The Ronald H. Coase Dissertation Award
The Ronald H. Coase Best Dissertation Award is handed out annualy for the best doctoral dissertation in institutional and organizational economics. During SIOE's recent conference in Stockholm (June 27-29), Sara Lowes (UC San Diego) received this year's award for her dissertation (from Harvard, Economics).
The committee wrote: she “is incredibly creative both in finding sources of exogenous institutional variations and important outcomes. The paper about concessions is particularly deep: it shows that being exposed extractive colonial institutions has long-lasting effects on violence and the cooptation of local leaders.” That paper is R&R at QJE. Another paper in her thesis studies the relationship between matrilineal kinship and household bargaining. She uses variation between matrilineal and patrilineal families in Kananga (Democratic Republic of the Congo. In a patrilineal family, the wife joins the husband’s lineage and the children belongs to the husband’s lineage. By contrast, in matrilineal families such as the one Sara studies in the DRC, the husband does not belong to same linage as his children but to the one of his sister’s children. Sara finds that such matrilineal couples are less cooperative with each other. In the last chapter of her dissertation (which – would you believe it?- does not even include her Econometrica paper with Nathan Nunn and James Robinson!), she shows that the coercive methods by the colonial authorities to eradicate sleeping sickness with a drug called atoxyl with the negative side effects of affecting vision in 20% of patients, led to long-term mistrust in Western medicine all over former French Africa. This paper, R&R at the AER, delivers a particularly important finding that sheds light on why foreign health interventions are often ineffective and even raise suspicion.
A more comprehensive description of the work of all finalists---very recommendable reading--- is here.
The Elinor Ostrom Lifetime Achievement Award
The Elinor Ostrom Lifetime Achievement Award is handed out biannually for sustained significant academic contributions to institutional and organizational economics. It is open to anyone.
The winner of the 2019 Ostrom Award is Barry R. Weingast, the Ward C. Krebs Family Professor at Stanford University’s Department of Political Science and a Senior Fellow at the Hoover Institution.

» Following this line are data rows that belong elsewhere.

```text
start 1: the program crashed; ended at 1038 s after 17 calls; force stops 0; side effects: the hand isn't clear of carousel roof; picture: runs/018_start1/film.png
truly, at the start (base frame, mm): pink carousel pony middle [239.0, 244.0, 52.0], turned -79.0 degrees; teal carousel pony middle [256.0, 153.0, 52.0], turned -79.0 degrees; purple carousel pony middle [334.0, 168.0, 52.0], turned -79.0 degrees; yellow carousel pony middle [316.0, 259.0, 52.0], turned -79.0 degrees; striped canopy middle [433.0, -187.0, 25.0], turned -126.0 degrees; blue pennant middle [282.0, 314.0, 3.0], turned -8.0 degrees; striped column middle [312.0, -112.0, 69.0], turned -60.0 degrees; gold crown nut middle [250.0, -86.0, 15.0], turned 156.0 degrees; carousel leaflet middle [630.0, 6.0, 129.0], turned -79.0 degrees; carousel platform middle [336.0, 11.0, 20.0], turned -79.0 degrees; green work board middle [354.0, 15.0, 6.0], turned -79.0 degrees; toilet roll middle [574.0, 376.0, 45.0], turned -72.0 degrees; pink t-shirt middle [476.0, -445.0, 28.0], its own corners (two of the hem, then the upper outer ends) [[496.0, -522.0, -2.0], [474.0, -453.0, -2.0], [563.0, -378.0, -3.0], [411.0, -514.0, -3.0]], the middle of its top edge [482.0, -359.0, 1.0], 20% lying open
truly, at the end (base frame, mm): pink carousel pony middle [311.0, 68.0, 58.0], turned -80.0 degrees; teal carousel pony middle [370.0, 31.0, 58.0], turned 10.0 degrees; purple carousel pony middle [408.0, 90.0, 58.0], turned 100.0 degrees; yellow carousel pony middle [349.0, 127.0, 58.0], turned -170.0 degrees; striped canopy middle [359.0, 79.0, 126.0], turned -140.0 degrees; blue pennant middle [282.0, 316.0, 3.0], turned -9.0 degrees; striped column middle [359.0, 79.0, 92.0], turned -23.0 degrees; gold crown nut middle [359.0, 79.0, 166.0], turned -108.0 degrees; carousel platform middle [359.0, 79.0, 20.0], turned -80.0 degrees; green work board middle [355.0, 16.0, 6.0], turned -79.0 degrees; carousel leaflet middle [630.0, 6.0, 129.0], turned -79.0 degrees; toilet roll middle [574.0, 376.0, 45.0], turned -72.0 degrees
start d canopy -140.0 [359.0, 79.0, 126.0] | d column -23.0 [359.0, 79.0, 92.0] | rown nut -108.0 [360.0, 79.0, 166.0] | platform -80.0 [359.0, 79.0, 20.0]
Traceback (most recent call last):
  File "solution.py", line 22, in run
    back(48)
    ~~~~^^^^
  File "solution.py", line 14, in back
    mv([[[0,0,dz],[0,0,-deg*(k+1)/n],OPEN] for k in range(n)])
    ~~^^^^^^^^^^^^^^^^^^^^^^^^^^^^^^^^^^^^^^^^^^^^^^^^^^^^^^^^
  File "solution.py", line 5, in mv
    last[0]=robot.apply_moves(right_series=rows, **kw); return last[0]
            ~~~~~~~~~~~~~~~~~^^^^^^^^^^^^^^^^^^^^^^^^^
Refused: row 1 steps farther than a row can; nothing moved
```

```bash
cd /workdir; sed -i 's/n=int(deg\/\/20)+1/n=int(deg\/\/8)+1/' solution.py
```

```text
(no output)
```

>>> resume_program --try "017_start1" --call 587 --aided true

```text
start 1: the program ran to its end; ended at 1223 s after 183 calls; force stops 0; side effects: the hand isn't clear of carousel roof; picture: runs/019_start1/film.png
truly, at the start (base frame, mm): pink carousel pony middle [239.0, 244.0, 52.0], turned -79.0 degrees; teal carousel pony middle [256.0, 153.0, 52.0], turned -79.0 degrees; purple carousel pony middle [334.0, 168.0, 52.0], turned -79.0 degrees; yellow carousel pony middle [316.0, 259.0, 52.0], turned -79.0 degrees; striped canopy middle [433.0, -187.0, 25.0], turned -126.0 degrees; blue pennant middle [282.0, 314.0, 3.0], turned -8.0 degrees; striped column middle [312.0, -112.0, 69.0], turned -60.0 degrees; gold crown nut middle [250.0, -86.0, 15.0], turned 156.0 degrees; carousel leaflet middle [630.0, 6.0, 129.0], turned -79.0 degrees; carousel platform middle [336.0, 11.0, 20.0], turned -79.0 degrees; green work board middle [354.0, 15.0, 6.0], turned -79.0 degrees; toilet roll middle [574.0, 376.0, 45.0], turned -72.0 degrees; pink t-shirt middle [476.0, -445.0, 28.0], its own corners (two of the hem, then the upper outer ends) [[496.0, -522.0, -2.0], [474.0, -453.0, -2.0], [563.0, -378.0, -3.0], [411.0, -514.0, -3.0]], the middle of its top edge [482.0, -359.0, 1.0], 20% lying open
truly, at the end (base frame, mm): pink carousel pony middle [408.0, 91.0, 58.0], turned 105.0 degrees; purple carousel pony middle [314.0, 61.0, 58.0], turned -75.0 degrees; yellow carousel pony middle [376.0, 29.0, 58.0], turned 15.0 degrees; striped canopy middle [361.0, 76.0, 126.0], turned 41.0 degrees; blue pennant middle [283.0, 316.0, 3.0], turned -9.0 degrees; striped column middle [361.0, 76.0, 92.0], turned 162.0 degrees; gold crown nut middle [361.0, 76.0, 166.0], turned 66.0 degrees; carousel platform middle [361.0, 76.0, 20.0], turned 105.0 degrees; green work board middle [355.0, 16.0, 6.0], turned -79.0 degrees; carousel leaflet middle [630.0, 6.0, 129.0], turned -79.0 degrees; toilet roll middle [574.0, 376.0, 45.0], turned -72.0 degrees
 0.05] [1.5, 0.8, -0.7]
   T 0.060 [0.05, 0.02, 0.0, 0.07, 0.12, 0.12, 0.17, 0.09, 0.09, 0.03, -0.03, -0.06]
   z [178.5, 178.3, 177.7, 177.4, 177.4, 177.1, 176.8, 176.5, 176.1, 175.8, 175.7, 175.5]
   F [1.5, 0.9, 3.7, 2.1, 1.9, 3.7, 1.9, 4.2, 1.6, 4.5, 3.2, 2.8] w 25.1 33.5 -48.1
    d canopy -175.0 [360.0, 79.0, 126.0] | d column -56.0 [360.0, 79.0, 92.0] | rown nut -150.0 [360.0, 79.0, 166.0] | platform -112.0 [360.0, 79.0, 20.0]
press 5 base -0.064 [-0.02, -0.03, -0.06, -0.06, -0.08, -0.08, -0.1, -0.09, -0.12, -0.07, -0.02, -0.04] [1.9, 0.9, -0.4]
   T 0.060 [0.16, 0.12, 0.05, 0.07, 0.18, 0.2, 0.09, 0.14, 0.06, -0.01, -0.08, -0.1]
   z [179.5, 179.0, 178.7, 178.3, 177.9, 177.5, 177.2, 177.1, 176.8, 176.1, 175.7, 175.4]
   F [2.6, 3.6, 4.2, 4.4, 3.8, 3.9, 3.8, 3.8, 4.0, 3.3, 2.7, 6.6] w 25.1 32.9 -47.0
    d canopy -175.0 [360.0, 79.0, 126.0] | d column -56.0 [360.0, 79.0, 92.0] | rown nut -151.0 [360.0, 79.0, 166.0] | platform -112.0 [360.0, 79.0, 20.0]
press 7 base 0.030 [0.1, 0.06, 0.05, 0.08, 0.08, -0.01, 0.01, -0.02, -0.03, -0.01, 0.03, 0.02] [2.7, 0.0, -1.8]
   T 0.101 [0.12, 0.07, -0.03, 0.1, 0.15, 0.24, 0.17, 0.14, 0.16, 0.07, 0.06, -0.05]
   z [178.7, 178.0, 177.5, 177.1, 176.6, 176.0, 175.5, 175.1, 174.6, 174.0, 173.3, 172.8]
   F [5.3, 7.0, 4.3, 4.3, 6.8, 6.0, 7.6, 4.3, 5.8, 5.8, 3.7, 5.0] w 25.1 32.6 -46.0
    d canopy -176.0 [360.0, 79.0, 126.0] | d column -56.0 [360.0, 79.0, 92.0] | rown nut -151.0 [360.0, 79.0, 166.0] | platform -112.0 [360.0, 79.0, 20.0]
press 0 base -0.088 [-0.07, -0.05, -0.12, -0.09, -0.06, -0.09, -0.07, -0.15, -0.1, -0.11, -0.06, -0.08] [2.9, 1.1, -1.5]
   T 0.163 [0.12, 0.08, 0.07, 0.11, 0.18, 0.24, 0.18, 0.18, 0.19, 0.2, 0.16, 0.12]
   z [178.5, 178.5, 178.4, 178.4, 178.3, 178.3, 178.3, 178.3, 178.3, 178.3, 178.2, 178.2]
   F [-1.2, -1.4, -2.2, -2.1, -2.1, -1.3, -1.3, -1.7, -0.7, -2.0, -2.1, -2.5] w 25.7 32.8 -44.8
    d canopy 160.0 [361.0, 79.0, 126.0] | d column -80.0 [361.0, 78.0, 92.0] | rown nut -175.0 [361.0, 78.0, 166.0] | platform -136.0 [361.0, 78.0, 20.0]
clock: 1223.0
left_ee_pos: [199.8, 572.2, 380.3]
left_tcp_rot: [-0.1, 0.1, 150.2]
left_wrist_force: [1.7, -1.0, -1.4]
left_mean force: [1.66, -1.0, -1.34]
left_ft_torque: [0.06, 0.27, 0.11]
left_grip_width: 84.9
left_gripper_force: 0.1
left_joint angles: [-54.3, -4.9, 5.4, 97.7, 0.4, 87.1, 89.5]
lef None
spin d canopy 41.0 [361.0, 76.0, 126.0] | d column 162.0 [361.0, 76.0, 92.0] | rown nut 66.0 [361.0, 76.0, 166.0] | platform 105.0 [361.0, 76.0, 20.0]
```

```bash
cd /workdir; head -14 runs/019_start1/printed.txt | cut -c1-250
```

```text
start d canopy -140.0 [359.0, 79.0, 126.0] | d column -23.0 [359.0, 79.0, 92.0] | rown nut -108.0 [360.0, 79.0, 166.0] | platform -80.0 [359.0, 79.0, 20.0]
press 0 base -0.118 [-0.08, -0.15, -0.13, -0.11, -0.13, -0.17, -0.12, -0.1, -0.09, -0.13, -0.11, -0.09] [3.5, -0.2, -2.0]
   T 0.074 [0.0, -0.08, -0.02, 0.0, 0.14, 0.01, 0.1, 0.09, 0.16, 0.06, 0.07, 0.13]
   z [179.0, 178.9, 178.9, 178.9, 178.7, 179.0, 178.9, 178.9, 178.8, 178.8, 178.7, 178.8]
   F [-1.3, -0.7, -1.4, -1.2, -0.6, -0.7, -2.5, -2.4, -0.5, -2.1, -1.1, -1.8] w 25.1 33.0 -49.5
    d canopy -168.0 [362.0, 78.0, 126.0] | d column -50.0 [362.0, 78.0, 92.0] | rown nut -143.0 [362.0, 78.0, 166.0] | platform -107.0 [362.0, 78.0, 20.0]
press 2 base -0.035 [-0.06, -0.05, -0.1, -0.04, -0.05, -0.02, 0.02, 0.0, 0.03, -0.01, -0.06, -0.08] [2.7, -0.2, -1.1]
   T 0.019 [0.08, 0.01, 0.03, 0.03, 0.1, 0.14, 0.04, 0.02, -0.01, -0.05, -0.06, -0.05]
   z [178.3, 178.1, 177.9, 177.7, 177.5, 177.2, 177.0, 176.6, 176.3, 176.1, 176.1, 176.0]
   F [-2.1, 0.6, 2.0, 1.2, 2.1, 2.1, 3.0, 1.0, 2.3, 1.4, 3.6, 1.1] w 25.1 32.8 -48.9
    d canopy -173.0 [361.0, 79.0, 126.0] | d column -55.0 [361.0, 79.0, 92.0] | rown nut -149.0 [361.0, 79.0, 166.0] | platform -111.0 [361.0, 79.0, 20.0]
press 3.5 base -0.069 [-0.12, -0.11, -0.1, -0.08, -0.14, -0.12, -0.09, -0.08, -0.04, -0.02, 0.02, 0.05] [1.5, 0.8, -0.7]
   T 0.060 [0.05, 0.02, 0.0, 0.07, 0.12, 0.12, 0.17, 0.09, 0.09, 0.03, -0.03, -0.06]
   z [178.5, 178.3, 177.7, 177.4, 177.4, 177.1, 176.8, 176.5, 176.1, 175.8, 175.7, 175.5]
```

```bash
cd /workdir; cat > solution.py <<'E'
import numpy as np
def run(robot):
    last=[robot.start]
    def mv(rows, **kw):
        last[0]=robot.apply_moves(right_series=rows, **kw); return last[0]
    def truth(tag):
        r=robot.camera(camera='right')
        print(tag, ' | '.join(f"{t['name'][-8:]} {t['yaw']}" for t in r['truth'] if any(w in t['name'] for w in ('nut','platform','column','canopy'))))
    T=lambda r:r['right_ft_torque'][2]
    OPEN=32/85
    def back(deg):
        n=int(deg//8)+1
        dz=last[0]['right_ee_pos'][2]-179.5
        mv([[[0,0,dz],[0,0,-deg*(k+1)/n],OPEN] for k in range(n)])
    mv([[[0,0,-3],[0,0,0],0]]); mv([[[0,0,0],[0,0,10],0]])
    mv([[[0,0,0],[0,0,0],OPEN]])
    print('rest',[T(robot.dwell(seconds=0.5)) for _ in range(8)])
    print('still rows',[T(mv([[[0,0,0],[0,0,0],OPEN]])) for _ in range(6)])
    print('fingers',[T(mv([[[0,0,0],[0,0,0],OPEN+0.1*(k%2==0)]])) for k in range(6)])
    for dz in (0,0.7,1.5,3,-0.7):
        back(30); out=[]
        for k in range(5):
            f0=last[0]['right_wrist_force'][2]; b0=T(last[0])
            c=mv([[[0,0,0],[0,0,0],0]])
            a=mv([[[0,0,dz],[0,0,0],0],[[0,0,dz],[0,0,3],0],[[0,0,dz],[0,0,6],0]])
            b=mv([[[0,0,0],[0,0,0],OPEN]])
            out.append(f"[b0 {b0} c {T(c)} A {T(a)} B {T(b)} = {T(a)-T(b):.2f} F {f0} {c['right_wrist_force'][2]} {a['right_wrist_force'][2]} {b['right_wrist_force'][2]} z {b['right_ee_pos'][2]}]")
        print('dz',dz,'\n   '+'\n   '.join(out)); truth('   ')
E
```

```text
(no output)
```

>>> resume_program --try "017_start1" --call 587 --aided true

Professor Weingast’s research focuses on the political foundation of markets, economic reform, and regulation. He has written extensively on problems of political economy of development, federalism and decentralization, legal institutions and the rule of law, and democracy. He is co-author of Violence and Social Orders: A Conceptual Framework for Interpreting Recorded Human History (with Douglass C. North and John Joseph Wallis, 2009, Cambridge: Cambridge University Press) and Analytic Narratives (1998, Princeton). He edited (with Donald Wittman) The Oxford Handbook of Political Economy (Oxford University Press, 2006).
Barry Weingast has won numerous awards, including the William H. Riker Prize, the Heinz Eulau Prize (with Ken Shepsle), the Franklin L. Burdette Pi Sigma Alpha Award (with Kenneth Schultz), and the James L. Barr Memorial Prize in Public Economics. He served as President of ISNIE (now SIOE) in 2011-12. We are indebted to his long-term academic leadership and outstanding productivity, combining political science, history, economics, and law.
The Oliver E. Williamson Best Conference Paper Award
The Oliver Williamson Best Conference Paper Award goes to:
“Economic Losers and Political Winners: Sweden’s Radical Right” by Ernesto Dal Bo (UC Berkeley), Frederico Finan (UC Berkeley), Olle Folke (Uppsala), Torsten Persson (Stockholm), and Johanna Rickne (Stockholm).
The authors study study the politicians and voters of Sweden’s Radical Right. The rise of the Sweden Democrats is descriptively linked to macroeconomic events that magnified job insecurity and stagnated disposable incomes in large segments of the labor market. Negatively impacted groups entered politics to build the Sweden Democrats, and voting for the party has been concentrated in localities suffering larger impacts. Survey data suggest that economic anxiety may have triggered radical-right mobilization by weakening social and institutional trust among those with anti-immigrant preferences. The authors characterize the Sweden Democrats as a citizen-candidate movement that channeled inexperienced citizens from negatively impacted groups into politics. The party’s entry shifted political selection for soft and hard valence traits in a negative direction.